Now the group-thinkers have an answer for that, and it is embroiled in the jargonese of "payoffs" and "tradeouts." As one of the benevolent technocrats put it, "We may lose a few due to inadvertent deployment, but in terms of the ones we will save, they'll be insignificant." As long as the unlucky "ones" are somebody else's, that argument will stand up. But, only with thinkers who reach conclusions on the basis of probabilities, bar graphs, computations and mad, Orwellian phrase-frippery such as "maximizing the variables," can cynical "tradeouts" in terms of accidental deaths to prevent additional accidental deaths make sense. In war, where the consumption of lives is a foregone conclusion, this sort of nightmare thinking has a macabre kind of logic about it, but in peaceful endeavor the idea of consuming lives to save lives borders on madness.
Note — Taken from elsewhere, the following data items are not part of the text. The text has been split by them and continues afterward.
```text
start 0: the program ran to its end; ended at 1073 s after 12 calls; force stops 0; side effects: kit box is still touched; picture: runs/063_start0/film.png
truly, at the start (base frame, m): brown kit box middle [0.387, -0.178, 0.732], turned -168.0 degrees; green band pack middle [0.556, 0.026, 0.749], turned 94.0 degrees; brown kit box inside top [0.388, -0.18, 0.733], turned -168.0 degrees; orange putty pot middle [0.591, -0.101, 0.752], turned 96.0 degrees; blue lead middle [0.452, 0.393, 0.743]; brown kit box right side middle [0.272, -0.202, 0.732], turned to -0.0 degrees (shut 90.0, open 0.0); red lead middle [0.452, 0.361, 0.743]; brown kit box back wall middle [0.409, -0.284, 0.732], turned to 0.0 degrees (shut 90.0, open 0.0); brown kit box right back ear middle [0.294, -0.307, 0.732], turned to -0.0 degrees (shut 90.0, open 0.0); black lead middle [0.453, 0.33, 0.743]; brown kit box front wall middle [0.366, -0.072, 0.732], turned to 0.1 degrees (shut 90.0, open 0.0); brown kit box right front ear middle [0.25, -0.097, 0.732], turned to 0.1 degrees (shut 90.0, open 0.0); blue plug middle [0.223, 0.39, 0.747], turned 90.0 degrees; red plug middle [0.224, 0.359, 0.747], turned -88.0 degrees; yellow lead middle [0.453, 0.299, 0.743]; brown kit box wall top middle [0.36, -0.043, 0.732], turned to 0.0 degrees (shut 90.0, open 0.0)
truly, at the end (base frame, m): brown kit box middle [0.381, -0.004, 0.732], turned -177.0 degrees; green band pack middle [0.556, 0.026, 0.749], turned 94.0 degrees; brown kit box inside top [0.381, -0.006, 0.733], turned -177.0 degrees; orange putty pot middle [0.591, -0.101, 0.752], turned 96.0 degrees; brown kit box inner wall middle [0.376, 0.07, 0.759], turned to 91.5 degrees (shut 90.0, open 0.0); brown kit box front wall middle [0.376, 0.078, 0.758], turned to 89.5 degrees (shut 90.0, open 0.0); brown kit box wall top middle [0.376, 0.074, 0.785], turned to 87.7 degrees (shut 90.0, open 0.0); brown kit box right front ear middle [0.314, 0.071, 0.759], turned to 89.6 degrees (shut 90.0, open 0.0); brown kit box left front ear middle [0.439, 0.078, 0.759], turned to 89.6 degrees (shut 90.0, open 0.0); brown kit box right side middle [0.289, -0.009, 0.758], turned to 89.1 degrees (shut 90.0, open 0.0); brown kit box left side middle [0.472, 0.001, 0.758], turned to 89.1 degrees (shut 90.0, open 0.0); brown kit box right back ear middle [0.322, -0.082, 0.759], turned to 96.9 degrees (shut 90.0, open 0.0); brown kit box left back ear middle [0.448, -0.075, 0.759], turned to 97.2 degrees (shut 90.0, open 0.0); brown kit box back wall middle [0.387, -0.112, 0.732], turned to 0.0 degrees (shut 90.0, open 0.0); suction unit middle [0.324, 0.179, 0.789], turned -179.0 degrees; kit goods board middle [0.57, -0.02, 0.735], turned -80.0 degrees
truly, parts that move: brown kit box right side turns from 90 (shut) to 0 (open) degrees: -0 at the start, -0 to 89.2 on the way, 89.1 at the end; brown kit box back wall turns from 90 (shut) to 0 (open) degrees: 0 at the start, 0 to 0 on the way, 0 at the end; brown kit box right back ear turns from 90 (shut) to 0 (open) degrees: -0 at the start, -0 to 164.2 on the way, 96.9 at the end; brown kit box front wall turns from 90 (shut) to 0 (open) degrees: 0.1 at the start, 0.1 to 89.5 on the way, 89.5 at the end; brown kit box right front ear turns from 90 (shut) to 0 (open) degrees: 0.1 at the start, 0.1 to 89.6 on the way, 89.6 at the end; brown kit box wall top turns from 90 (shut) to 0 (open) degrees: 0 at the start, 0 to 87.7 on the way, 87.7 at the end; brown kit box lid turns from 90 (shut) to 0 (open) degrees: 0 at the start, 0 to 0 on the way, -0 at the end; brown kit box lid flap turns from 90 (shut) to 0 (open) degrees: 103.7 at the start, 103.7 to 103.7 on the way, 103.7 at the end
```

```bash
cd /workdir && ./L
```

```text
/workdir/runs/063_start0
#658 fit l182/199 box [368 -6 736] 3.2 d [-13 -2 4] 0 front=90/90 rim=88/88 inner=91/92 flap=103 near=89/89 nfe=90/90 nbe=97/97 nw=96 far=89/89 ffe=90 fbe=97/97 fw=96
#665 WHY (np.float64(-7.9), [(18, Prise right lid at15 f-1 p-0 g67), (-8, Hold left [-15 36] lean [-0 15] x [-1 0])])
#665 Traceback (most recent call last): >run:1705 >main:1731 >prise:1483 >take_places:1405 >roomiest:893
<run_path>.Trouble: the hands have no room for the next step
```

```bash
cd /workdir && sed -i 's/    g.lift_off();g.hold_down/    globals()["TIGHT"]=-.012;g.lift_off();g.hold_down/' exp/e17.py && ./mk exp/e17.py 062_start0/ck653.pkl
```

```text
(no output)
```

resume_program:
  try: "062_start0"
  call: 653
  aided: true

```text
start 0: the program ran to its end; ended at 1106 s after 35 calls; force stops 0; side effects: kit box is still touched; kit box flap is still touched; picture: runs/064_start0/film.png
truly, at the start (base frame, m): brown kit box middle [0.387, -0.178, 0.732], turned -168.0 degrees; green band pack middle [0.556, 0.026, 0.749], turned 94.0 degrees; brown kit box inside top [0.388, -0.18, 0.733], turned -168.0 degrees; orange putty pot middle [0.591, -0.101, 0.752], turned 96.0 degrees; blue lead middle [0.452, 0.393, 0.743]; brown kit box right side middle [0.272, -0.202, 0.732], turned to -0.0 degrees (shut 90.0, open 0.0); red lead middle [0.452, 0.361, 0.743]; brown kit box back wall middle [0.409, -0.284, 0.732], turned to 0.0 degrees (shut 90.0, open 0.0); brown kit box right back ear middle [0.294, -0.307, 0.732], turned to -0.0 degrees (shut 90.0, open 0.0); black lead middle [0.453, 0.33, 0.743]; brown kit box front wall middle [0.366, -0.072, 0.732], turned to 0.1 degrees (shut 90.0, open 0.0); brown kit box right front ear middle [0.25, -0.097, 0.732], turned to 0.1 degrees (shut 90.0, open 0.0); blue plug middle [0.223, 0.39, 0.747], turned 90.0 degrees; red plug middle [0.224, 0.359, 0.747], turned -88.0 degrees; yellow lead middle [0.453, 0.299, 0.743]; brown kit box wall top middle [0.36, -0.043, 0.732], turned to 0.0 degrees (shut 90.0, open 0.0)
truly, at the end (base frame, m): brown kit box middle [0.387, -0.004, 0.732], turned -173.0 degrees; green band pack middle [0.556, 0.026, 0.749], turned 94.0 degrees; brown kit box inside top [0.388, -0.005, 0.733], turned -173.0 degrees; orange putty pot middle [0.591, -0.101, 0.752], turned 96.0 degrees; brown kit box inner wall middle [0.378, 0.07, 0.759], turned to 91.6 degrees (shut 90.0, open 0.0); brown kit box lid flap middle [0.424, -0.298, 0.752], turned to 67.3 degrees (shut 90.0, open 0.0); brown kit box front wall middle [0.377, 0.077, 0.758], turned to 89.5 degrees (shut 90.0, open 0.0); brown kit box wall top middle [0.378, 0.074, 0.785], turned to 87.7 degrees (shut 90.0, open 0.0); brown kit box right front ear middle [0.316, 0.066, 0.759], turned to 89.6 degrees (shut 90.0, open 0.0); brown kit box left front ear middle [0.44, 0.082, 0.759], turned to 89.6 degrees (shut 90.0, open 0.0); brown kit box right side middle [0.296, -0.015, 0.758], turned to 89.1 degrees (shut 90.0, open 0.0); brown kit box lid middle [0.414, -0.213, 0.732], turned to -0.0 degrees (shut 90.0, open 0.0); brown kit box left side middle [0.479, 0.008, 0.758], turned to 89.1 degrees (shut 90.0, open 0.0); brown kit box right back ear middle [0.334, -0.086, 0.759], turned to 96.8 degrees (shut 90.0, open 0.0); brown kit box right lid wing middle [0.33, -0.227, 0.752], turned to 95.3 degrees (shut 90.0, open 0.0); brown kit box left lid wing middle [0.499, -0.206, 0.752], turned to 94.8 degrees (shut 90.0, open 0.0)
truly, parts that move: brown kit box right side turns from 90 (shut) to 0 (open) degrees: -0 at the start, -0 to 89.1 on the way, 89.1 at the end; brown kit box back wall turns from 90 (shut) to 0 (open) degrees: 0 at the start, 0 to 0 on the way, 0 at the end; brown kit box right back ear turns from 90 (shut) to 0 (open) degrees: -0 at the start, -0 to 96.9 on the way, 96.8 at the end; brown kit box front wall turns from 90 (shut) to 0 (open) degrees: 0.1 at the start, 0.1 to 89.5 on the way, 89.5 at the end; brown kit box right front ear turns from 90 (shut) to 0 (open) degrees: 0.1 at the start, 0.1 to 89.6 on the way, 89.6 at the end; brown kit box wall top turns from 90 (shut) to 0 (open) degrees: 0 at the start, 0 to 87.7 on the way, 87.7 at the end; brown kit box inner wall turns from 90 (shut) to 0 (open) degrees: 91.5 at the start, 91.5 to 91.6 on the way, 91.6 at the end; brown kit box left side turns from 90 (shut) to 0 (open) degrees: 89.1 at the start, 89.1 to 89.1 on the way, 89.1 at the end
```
Within the concept of auto safety, the requirement that an automobile be equipped with seat belts, strong chasis, safe interiors, good brakes, tires, suspensions, etc. is both right and necessary because these devices offer the driver and his passengers the option of using them and may very well prevent injury to others outside the automobile. With an air bag—which is the absolute antithesis of a "passive device—there is no such option, and until it can be made utterly, completely, totally, absolutely fail-safe, no government has the moral right to force its citizens to measure their individual safety in terms of "tradeouts" and "payoffs." A seat belt cannot hurt you. An air bag can.
"We know that seat belts, shoulder harnesses and roll cages do the best job in saving lives," Toms has said. "But people don't use them so we'll make them utilize air bags." There is at present no known accident under 60 mph in which occupants using belts and harnesses have been killed. It seems, therefore, that if one desires to survive in an automobile, he has the means to preserve his life.
It becomes not a question of technology, but a question of philosophy relating to the sovereignty of the individual. Before a final decision is made about air bags, let the Honorable Secretary gather together a group of academicians, writers, philosophers, and political activists to discuss the following question: "Presuming that a vast majority of people drive or ride in automobiles as a voluntary act involving what they believe to be an acceptable risk, what are the limits of responsibility for a government and the manufacturers in preserving life and health?"
The conference will never be convened, so let the words of John Stuart Mill stand: "The sole end for which mankind is warranted, individually or collectively, in interfering with the liberty of action of any of their number, is self-protection. That the only purpose for which power can be rightfully exercised over any member of a civilized community, against his will, is to prevent harm to others. His own good, either moral or physical, is not a sufficient warrant."